由以上历史依据和逻辑推演,潘维开出的替代民主的中国政治发展选择是“咨询型法治”,它由六大支柱组成:一是中立的文官系统,二是自主的司法系统。三是独立的反贪机构,四是独立的审计系统,五是以全国和省人民代表大会为核心的广泛的社会咨询系统,六是受法律充分保护的言论、出版、集会和结社自由。潘维自信,对中国的执政党来说,选择“咨询型法治”较之选择民主制的可行性要高得多。这是因为:第一,以法治为导向的政治改革不会引发政治动荡,反而会使社会更稳定,因为法律与秩序的因果关系已久经历史考验。

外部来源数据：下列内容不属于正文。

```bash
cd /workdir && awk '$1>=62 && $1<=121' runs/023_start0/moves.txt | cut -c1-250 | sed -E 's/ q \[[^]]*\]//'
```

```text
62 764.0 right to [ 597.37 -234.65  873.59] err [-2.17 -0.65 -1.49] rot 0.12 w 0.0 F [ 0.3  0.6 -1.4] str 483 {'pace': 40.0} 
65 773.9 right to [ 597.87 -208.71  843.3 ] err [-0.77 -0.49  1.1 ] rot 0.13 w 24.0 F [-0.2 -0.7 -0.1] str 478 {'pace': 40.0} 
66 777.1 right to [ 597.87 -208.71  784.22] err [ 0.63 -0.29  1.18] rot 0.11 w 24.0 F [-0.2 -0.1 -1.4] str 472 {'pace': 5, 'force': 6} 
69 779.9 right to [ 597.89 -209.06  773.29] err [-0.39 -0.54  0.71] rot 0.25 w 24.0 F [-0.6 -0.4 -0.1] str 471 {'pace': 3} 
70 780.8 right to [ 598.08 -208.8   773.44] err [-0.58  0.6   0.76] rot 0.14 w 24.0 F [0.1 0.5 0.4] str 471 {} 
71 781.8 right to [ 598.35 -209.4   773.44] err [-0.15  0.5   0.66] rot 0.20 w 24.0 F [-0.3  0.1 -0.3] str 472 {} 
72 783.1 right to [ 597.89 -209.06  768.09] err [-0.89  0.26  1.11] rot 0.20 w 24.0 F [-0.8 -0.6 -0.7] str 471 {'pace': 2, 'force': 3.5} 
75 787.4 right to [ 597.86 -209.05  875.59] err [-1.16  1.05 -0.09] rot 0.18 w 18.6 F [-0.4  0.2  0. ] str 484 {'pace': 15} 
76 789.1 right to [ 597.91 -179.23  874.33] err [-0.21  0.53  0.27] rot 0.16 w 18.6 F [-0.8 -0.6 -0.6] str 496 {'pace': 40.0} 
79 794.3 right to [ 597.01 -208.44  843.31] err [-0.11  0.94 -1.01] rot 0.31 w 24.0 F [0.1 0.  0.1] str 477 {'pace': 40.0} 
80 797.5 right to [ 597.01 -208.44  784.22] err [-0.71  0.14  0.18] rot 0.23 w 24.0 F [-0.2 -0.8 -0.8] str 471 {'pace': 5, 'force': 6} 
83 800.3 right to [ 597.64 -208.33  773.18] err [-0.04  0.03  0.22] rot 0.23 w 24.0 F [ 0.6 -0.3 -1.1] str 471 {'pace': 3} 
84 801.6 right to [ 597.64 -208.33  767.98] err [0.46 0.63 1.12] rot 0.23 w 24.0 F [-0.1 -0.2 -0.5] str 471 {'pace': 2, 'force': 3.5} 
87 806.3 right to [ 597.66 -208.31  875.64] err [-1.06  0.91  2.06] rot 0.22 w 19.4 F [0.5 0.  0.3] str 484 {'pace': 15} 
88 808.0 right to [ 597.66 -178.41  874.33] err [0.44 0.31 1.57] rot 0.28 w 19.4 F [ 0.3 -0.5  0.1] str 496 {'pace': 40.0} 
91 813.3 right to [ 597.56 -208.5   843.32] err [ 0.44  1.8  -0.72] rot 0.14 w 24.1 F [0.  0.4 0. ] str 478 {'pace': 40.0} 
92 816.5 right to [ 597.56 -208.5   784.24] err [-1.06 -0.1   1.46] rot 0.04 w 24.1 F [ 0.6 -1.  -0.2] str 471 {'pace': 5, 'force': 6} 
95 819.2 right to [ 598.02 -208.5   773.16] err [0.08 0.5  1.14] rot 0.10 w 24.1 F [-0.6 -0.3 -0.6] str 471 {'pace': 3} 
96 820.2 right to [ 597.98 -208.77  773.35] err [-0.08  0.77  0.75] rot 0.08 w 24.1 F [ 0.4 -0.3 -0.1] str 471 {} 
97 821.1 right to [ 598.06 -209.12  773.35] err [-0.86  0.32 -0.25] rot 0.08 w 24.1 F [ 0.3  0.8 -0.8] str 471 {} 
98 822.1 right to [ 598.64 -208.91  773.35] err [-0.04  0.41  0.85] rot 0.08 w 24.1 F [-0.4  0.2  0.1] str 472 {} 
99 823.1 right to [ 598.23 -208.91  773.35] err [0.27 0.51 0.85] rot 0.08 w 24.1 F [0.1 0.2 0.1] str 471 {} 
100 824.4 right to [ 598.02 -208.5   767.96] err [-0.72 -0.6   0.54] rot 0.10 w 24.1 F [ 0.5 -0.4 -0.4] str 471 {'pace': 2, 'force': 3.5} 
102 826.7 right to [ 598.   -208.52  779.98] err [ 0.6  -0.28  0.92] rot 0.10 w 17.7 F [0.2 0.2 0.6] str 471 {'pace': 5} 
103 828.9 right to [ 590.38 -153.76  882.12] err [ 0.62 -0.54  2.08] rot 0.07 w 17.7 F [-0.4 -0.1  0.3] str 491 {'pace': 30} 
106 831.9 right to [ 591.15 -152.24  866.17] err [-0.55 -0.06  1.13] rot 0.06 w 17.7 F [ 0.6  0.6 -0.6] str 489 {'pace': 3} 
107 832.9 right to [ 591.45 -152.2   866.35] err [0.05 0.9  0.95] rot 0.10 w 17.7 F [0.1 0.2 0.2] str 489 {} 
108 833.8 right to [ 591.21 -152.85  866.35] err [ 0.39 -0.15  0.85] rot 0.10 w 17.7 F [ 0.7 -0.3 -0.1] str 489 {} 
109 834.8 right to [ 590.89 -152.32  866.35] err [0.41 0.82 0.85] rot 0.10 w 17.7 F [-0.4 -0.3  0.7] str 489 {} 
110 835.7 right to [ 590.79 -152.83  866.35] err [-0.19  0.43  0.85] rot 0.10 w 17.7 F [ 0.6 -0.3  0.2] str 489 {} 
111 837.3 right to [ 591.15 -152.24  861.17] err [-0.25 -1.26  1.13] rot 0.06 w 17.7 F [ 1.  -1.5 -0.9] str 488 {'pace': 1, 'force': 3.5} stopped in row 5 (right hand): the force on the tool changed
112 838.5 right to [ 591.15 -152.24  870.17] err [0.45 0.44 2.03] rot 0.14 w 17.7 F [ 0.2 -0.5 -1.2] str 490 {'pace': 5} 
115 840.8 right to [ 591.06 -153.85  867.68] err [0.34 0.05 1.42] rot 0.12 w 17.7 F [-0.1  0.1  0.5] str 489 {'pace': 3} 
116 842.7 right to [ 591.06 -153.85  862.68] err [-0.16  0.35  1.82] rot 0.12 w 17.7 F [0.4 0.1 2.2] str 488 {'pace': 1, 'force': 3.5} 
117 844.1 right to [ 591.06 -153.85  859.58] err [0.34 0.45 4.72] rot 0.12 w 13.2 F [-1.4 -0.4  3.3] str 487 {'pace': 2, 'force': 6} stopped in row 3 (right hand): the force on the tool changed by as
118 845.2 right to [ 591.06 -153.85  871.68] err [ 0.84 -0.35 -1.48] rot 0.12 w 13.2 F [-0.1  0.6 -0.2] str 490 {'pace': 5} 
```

第二,咨询型法治与现行政体在结构上相差不远,现行政体为法治政体的建立提供了良好基础,无需发动社会革命,另起炉灶。第三,香港和新加坡的政体提供了在华人社会里建立咨询型法治的丰富经验,而且这两个政体已经取得了举世公认的成功。第四,以法治为导向的政治改革是解决腐败问题最直接、最有效的办法。而解决腐败问题,维护竞争的公平,乃是执政党在人民中继续享有声望的关键。第五,建设法治政体是中国现代化事业的天然组成部分和最后的任务,而推动中国的“现代化”是人民拥护执政党的历史原因。[⑦]

在现行的政治架构下,如何实施以法治为导向、以吏治为核心的政治改革?潘维也给出了较具体的规划:第一,宣布执政党的“中心工作”由经济建设转变为法治建设。第二,宣布分三个阶段进行以法治为导向的二十年政治体制改革。在第一个五年,主要任务是实行十一届三中全会提出的“党政分开”原则,取消目前的“双行政”体制,实现共产党的“依法治国”。在第二个五年,主要任务是大幅度减少属非公务员系统的政务官,建立和完善制衡制度,让司法系统真正自主,反贪机构真正独立,审计系统真正中立,社会咨询系统的功能真正实现,目的是建立初级的“法律做主”的体制。在最后十年,主要任务是开放言论、出版、集会和结社自由,在实践中调整六大支柱的相互关系,提高咨询型法治政体的稳定性,使之成为一种成熟的现代政体。[⑧]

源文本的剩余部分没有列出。